La vicenda del fallimento della Gazzetta del mezzogiorno si arricchisce di un nuovo capitolo. Quando ormai sembrava essere giunti alla conclusione con l’assegnazione della testata alla Ecologica del gruppo Miccolis, da parte del tribunale, con la storica testata barese ormai prossima al ritorno in edicola, ecco la notizia di un nuovo ricorso.
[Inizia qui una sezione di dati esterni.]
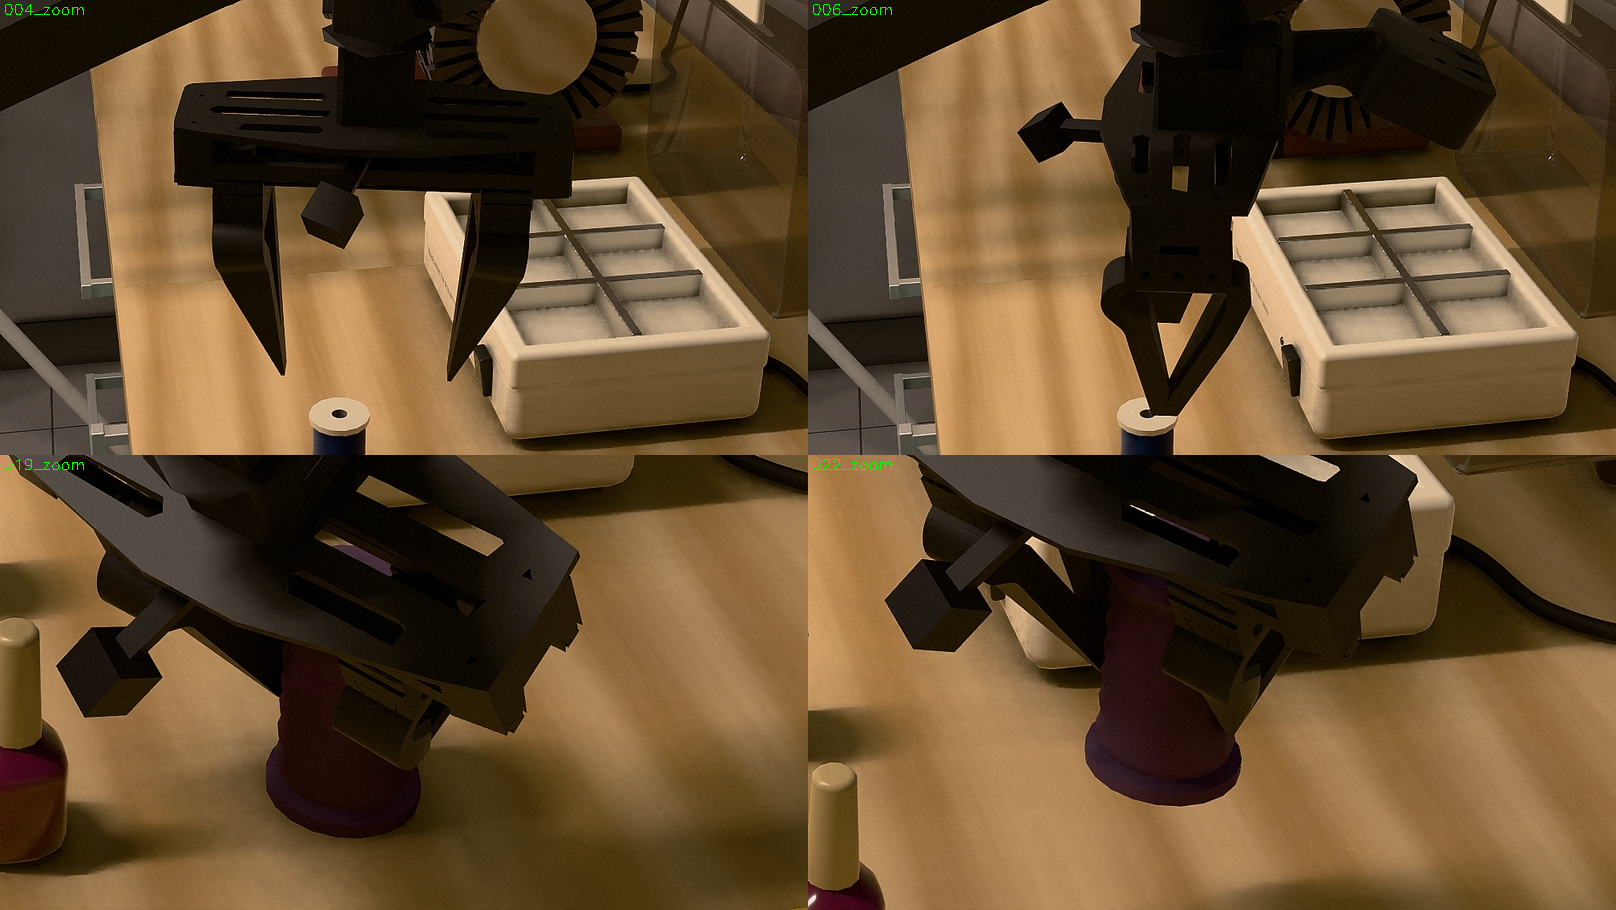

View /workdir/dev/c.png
Questa volta l’obiezione rivolta al tribunale di Bari dalle curatele fallimentari di Edisud e Mediterranea e dalla stessa Ecologica è contro l’utilizzo del marchio “La Nuova Gazzetta di Puglia e Basilicata” registrato dalla Ledi srl.

La società del gruppo Ladisa spa, che fino al 30 luglio 2021 aveva gestito la “Gazzetta del Mezzogiorno” e che aveva perso la corsa alla acquisizione del giornale, ha deciso di mettersi in concorrenza con la nuova gestione della Gazzetta, avviando una nuova testata, “La Nuova Gazzetta di Puglia e Basilicata” appunto, il cui primo numero è, al momento, programmato per domenica.

Un nome che, però, secondo i ricorrenti, potrebbe ingenerare un ‘rischio di confusione’ sul mercato in quanto il marchio sarebbe troppo simile a quello dello storico giornale locale, dunque innescando un meccanismo di ‘concorrenza parassitaria’ da parte della Ledi.

Il ricorso, secondo quanto riporta l’Adnkronos, predisposto dallo studio Trevisan-Cuozzo di Milano chiede, dunque, di concedere ‘l’inibitoria cautelare’ alla pubblicazione di qualunque prodotto editoriale a nome ‘La Nuova Gazzetta di Puglia e Basilicata o testate simili a quest’ultima’.

Nel ricorso viene ricostruita la storia degli ultimi 12 mesi a partire dal fallimento della Edisud disposto dal Tribunale di Bari su richiesta della Procura di Bari nell’ambito di indagini parallele a quelle sul crac della Banca Popolare di Bari.

La risposta della Ledi: “Il pluralismo fa bene” – La Ledi da parte sua ha prontamente risposto rifacendosi al principio del pluralismo dell’informazione. “La pluralità dell’informazione – dice la società – fa bene al territorio. Privarsene, o costringere una comunità a farlo, è un atto doloso e pericoloso. Nel pieno rispetto delle leggi, dunque, auguriamoci di avere a disposizione tante Gazzette, tanti Corrieri, tanti Quotidiani. La Puglia ed il Sud ne godranno: più competitività, più libertà di scelta, più Italia”.

Chi avrà ragione tra le due parti lo deciderà la presidentessa della quarta sezione del Tribunale di Bari, Raffaella Simone. I giudici – a quanto si apprende – decideranno entro le prossime 24 ore se concedere l’inibitoria urgente o se fissare una udienza di discussione. Le curatele chiedono – in caso di accoglimento – la pubblicazione del dispositivo sul Corriere della Sera e su tutti i canali social della Ledi.